Honestly, I’m also going to be certain that the closest hospital to any campus my child looks at is NOT run by Catholics. They also refuse life saving procedures and I refuse to let my child die because they don’t “believe” in something

You people are all so damn naive to think that it is all just going to magically work out for YOUR kid


+100
Anonymous
Anonymous wrote:Yes. I don't want my kid to me a mom as an undergraduate. Schools like Washington University are totally out now that Missouri is criminalizing abortions for people who become pregnant in Missouri regardless of where the procedure is preformed.
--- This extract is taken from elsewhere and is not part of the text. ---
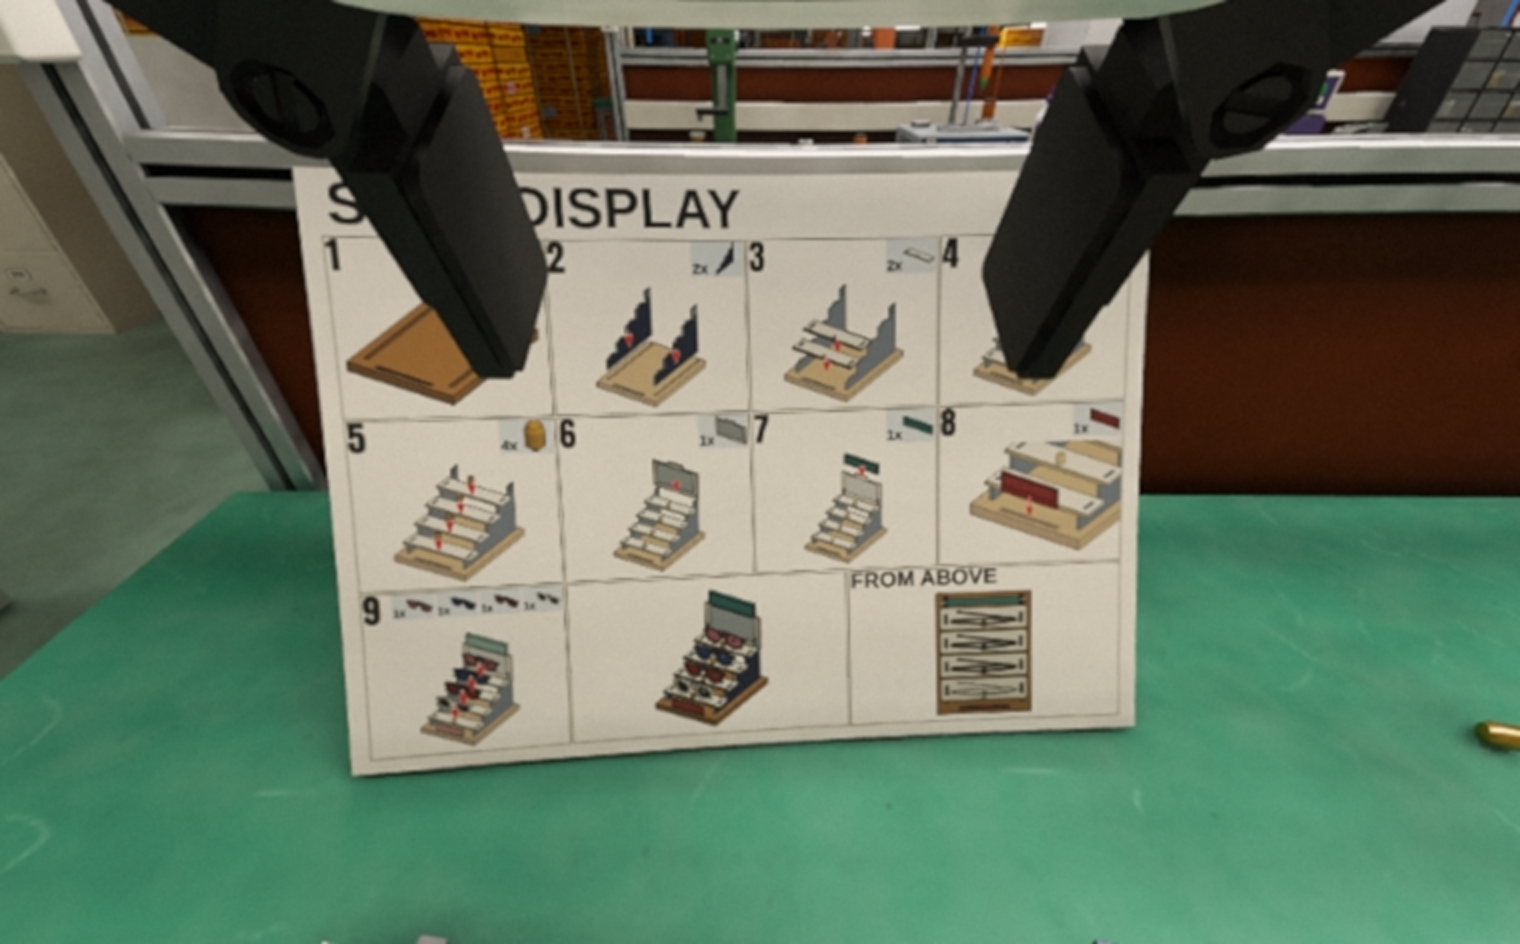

Maybe tell her not to sleep around?
Anonymous
Anonymous wrote:
Anonymous wrote:
Anonymous wrote:
Anonymous wrote:I guess I am an outlier, but not planning on my kid getting pregnant at college. But I'm in full support of banning abortion after 15 weeks- I have trouble how parents feel otherwise. You KNOW what this fetus becomes. At 15 weeks we know enough that the fetus is capable of feeling, so really don't understand how people can be pro-abortion at this point. Totally understand f-ups happen and the women shouldn't bear the brunt of it for life if they aren't ready but 15 weeks is plenty of time to stop things before it turns into a human that feels pain.


Oh yes, you aren’t planning on it, unlike all those other parents who WERE planning on their daughters getting pregnant in college. I guess my best friend from high school was planning on getting attacked and raped at 4pm by a random stranger with a knife in an alley next to her dorm, but YOUR daughter is making no such plans so she should be fine.


Again, I don't quite get this. If she were raped, she would take the morning after pill. If her birth control pills failed she would get an early abortion. If early abortion is banned outright, I will take her elsewhere. There are a lot of options between regulating abortion and having 3rd trimester abortions legal. I mean seriously, how can any parent of a child support it? I honestly and sincerely dont see it. There will always be plenty of options for early abortions in the US but honestly its just easiest to put the girls on the pill or IUD, they are headed there anyway realistically. Who among us is still practicing natural family planning these days?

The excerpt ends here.